The newness of the opportunity and the volunteering of its service distinguishes this from learning from prior experience in similar circumstances.  The innovation to find a new way to get busy comes from the discipline of the unconscious mind.  The unconscious mind has the option of not volunteering this new way to help because it has never been done before.  Instead, it identifies the opportunity and then volunteers to do it even though it recognizes that this will result in more stressful time.   In my above anecdote, the volunteering of the final-copy technical writer in an earlier stage does not relief him of his principle task of preparing the final copy that he may have to do alone in the narrowest possible time-frame.    The unconscious mind discipline involves volunteering in an activity that may make the actual duty even more challenging by prior physical exhaustion.

This is not quite the same life-and-death scenario of warriors running to the sound of gun fire, but it does involve a similar commitment by the unconscious mind to take on more tasks even though that does not relieve them of their primary duties.   Taking the new tasks involves pain (at least in terms of more exhaustion at the end of the period) and risks of that pain making the assigned duties more challenging.

In the work place, we see the lack of discipline in failing to get involved in a project either because it is not his normal job or he doesn’t see where to help.  Alternatively, a person will leave the project early because he had started his day much earlier than everyone else so his day is done (I’m referring to those jobs where he is not obligated to leave at this precise time).   This discipline may be expressed consciously as in asserting “that is not my job”.   However, I frequently see it expressed unconsciously where there is no evidence at all that the person even sees an opportunity of where he may help or why his continued help is essential.  It seems that the idea of participation does not even occur to him.

I recall being asked in an interview about my after-work commitments.  They wanted to know whether I would extend may work day at a moments notice because something urgent comes up.   I answered this question with a conscious answer in the affirmative and gave examples in my past when I did just that.   I assume my answer was acceptable but I doubt it was sufficient.   What really mattered what whether my extended day would benefit them at all.  A consciously constructed response can not answer whether my unconscious mind has the discipline to engage productively and creatively to an unexpected challenge.

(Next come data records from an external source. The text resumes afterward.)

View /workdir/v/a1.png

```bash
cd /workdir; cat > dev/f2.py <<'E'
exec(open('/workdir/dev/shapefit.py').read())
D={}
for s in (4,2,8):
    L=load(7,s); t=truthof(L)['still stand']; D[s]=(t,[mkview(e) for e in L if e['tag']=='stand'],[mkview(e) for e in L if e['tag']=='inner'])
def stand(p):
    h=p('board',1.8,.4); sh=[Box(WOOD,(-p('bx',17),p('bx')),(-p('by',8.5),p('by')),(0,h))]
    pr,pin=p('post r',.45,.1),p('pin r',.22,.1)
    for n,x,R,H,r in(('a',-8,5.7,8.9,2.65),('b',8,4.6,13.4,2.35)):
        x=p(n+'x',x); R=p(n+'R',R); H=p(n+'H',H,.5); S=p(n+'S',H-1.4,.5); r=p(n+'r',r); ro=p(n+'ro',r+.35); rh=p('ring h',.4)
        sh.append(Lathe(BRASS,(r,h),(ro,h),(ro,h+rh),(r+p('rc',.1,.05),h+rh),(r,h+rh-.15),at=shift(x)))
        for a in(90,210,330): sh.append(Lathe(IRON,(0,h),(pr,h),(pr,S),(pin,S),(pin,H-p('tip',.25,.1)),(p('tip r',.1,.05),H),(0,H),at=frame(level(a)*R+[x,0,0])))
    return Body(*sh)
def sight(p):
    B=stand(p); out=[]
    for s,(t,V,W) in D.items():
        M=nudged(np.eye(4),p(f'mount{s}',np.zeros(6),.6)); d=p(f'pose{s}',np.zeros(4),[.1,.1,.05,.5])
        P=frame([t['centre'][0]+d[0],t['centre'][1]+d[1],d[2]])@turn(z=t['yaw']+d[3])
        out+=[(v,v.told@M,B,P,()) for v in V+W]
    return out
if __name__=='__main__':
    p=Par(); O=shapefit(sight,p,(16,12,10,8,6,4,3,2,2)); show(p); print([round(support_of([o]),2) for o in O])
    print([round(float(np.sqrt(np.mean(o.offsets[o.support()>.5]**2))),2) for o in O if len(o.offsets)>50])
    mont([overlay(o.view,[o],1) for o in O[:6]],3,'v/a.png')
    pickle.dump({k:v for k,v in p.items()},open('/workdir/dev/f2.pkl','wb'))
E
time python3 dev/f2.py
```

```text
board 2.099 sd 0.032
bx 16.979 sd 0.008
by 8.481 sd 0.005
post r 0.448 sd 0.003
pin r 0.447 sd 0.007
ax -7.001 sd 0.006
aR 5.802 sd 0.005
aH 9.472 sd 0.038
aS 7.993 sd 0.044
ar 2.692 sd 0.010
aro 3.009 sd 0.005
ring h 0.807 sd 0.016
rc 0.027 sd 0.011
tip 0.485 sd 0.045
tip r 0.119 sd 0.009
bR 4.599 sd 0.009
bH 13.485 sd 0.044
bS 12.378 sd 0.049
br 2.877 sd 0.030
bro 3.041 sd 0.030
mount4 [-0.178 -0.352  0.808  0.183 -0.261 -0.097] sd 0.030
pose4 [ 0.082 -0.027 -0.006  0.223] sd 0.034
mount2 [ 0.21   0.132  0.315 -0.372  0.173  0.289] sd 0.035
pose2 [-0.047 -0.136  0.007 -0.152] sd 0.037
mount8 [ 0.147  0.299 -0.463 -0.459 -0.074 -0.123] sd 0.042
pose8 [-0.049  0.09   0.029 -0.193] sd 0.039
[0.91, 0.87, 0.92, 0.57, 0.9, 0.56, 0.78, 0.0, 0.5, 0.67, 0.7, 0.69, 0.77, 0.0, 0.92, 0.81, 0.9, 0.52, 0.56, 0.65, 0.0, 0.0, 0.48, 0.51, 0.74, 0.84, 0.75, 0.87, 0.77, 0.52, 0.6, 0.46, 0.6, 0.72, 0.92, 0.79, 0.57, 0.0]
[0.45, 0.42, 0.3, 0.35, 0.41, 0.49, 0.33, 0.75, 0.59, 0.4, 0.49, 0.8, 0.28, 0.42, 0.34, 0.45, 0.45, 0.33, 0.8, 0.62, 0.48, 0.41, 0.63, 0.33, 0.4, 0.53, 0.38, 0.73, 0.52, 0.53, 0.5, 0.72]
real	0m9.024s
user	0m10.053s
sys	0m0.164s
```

To answer whether the unconscious mind is disciplined, we need to demonstrate that it finds ways to contribute in new ways when it otherwise would not have anything to do.   We also need to demonstrate that our immediate volunteering of efforts will not impede out normal duties that will commence the following day, or we will be able to assess the diminished abilities to alert the team of this consequence.  Evaluating the unconscious mind requires giving it a real task with tangible risks and rewards.  Evaluating the discipline requires reversing the pain and benefits.  We would like to see the individual demonstrate a skill when the risk of failing to employ a skill could be more beneficial to the individual than the reward of success.